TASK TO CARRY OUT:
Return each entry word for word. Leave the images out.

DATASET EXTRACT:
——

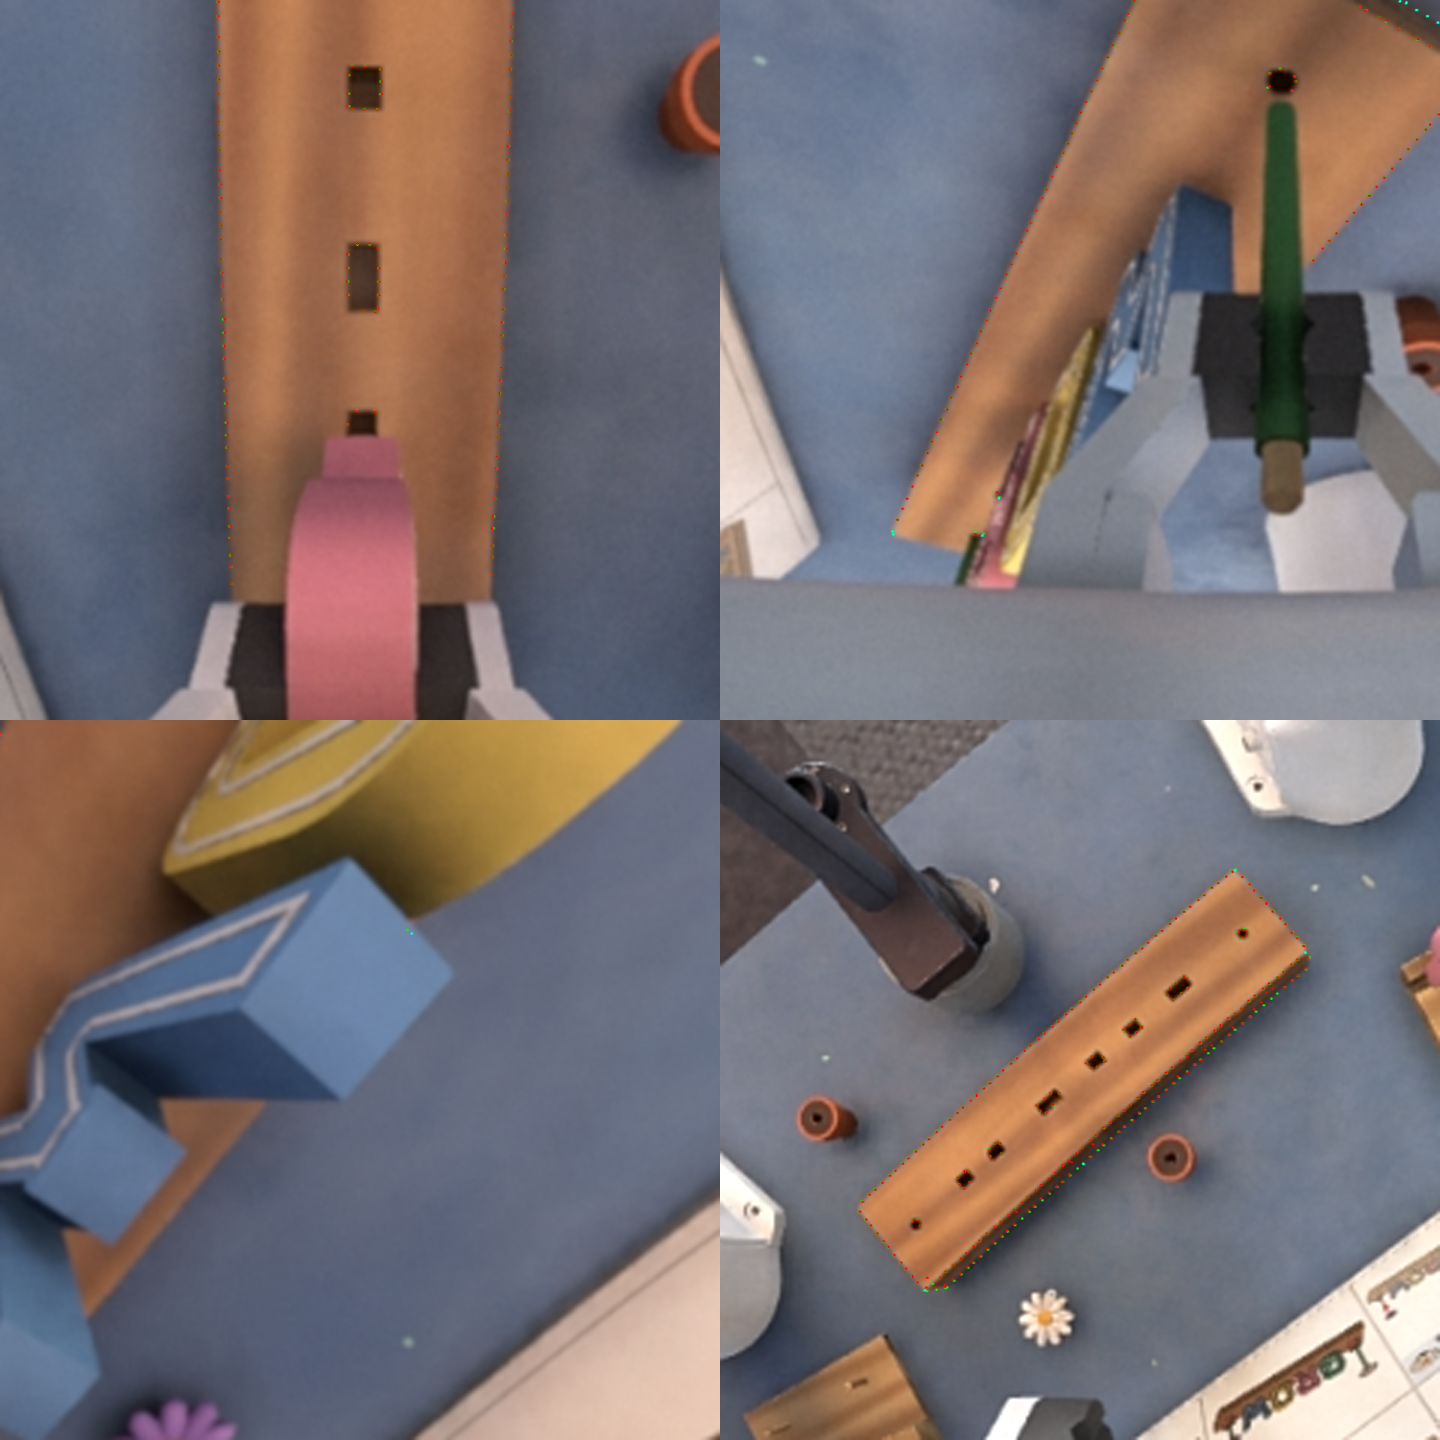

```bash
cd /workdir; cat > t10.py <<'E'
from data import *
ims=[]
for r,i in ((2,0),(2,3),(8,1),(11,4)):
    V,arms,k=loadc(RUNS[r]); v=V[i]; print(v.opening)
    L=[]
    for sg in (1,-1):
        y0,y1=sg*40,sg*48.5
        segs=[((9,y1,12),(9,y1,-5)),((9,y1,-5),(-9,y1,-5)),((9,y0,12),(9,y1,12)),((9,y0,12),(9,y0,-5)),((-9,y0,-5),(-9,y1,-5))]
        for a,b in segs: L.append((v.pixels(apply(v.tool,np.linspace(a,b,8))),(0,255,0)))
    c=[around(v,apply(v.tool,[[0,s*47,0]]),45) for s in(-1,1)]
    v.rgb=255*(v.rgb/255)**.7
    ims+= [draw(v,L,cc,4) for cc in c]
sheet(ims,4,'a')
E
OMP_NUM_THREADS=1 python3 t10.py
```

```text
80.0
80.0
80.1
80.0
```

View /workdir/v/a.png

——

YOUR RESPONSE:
```bash
cd /workdir; cat > t10.py <<'E'
from data import *
ims=[]
for r,i in ((2,0),(2,3),(8,1),(11,4)):
    V,arms,k=loadc(RUNS[r]); v=V[i]; print(v.opening)
    L=[]
    for sg in (1,-1):
        y0,y1=sg*40,sg*48.5
        segs=[((9,y1,12),(9,y1,-5)),((9,y1,-5),(-9,y1,-5)),((9,y0,12),(9,y1,12)),((9,y0,12),(9,y0,-5)),((-9,y0,-5),(-9,y1,-5))]
        for a,b in segs: L.append((v.pixels(apply(v.tool,np.linspace(a,b,8))),(0,255,0)))
    c=[around(v,apply(v.tool,[[0,s*47,0]]),45) for s in(-1,1)]
    v.rgb=255*(v.rgb/255)**.7
    ims+= [draw(v,L,cc,4) for cc in c]
sheet(ims,4,'a')
E
OMP_NUM_THREADS=1 python3 t10.py
```

```text
80.0
80.0
80.1
80.0
```

View /workdir/v/a.png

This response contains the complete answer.